03/14/2023
By Hengyong Yu

The Francis College of Engineering, Department of Electrical & Computer Engineering (ECE), invites you to attend a Ph.D. dissertation defense by Dayang Wang on “Machine learning and application to medical imaging & food science.”

Ph.D. Candidate: Dayang Wang
Defense Date: Tuesday, March 28, 2023
Time: 3 to 4:30 p.m.
Location: This will be a virtual defense via Zoom. Those interested in attending should contact the student (Dayang_Wang@student.uml.edu) or committee chair (Hengyong_Yu@uml.edu) at least 24 hours prior to the defense to request access to the meeting.

Committee Members:

  • Chair: Advisor Hengyong Yu, Professor, Electrical and Computer Engineering, University of Massachusetts Lowell
  • Tricia Chigan, Ph.D., Professor, Electrical & Computer Engineering, University of Massachusetts Lowell
  • Yan Luo, Ph.D., Professor, Electrical & Computer Engineering, University of Massachusetts Lowell
  • Thanuka Wickramarathne, Ph.D., Assistant Professor, Electrical & Computer Engineering, University of Massachusetts Lowell

Abstract: In recent years, artificial intelligence has been prevailing over various science and engineering fields. Inspired by the great success, the candidate is motivated to engage in the machine/deep learning research and its applications in various fields. In this dissertation, the candidate will present what he has achieved during his Ph.D. studies. First, he will introduce a new type of machine learning model that can derive the decision boundaries directly from the raw data. Second, he will introduce the application of the deep learning in the lettuce browning prediction field by prototyping a new high-order transformer.
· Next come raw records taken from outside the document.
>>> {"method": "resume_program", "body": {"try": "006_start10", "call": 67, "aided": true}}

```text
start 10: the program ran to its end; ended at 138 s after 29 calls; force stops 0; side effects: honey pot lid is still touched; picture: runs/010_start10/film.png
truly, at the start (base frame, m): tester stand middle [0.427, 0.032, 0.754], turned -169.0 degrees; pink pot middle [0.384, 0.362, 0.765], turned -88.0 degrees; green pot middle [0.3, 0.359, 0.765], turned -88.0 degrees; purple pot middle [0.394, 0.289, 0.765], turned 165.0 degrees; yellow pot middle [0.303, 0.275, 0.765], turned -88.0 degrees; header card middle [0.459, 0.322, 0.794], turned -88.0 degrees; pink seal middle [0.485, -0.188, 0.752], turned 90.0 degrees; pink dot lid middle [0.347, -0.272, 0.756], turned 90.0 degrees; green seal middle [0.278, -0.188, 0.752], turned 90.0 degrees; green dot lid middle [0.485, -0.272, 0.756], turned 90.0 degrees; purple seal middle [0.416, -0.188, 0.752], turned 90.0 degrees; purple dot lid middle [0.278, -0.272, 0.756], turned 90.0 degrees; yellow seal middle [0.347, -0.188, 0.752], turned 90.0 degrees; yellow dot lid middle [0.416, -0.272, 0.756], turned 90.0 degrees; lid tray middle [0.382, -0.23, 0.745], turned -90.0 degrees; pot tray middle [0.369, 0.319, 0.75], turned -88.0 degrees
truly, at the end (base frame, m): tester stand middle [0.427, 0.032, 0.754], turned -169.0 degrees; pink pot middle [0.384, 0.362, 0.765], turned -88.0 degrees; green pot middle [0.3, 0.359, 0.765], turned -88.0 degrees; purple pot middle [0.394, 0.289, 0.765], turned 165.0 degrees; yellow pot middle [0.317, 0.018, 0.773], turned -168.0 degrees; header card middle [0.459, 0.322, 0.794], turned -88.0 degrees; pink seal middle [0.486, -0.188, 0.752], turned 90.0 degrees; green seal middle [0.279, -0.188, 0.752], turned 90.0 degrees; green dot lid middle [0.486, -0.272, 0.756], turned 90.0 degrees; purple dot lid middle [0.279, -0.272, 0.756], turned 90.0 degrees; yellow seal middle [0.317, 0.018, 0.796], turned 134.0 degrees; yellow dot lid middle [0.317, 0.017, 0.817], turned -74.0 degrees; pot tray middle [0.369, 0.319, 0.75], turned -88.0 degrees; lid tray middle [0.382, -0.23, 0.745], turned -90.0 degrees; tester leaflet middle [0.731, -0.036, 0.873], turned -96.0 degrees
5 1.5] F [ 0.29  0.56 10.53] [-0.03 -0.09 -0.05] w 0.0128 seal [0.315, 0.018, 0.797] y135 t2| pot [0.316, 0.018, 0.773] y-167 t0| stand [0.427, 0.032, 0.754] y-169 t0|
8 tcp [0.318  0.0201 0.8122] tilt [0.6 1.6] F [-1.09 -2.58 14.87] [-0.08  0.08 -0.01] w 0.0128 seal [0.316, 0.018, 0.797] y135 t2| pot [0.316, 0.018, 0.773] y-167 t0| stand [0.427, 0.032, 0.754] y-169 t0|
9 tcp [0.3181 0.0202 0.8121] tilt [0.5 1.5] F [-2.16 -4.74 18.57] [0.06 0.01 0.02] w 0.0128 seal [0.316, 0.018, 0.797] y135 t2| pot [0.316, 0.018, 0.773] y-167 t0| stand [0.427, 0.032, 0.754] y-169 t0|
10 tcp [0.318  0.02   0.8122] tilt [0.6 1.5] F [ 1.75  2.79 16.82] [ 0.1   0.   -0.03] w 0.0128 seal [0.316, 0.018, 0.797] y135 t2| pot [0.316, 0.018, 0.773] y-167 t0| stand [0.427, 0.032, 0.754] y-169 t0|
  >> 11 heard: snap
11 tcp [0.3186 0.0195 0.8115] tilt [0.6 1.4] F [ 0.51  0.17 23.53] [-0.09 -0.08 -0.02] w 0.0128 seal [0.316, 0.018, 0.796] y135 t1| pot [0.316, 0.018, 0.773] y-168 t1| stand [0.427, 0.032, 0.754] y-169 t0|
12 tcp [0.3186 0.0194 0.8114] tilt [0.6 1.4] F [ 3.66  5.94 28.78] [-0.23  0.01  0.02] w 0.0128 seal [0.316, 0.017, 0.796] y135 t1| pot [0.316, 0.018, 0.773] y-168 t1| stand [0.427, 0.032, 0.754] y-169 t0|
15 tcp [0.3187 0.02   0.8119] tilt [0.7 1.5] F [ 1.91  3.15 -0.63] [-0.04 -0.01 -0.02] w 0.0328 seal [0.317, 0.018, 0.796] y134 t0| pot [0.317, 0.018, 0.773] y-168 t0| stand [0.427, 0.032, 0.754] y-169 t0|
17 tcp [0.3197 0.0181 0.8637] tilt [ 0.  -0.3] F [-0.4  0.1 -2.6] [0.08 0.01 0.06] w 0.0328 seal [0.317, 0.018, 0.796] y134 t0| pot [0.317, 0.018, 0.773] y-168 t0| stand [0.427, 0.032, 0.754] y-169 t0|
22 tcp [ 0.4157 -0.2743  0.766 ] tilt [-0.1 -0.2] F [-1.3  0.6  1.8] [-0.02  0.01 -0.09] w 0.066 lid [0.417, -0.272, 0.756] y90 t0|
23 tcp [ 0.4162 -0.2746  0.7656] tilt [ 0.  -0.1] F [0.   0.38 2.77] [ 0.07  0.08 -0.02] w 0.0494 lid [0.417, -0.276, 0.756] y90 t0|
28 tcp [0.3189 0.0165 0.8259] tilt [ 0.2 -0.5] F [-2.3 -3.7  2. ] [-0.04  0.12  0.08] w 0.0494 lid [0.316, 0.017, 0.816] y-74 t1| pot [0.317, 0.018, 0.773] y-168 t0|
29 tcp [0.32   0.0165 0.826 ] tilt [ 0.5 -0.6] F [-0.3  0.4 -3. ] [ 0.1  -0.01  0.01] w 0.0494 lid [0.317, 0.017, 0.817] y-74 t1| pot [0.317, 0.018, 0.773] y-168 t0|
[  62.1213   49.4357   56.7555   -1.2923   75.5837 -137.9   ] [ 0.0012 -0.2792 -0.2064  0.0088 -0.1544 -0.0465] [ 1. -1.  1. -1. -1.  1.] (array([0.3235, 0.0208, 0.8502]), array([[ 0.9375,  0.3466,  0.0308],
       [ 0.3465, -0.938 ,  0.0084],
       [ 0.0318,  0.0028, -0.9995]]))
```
Third, he will introduce deep learning application for medical image denoising where we developed a new convolution-free transformer model. Fourth, he will introduce the application of the self-pretraining to LDCT denoising where Masked autoencoders are first applied to LDCT to improve the denoising performance and alleviate the demand for ground truth data. Fifth, he will introduce a new iterative transformer method that is the first deep learning method proposed to simulate the contrast doses in MRI. Finally, he will summarize his work during PhD.

All interested students and faculty members are invited to attend the online defense via remote access.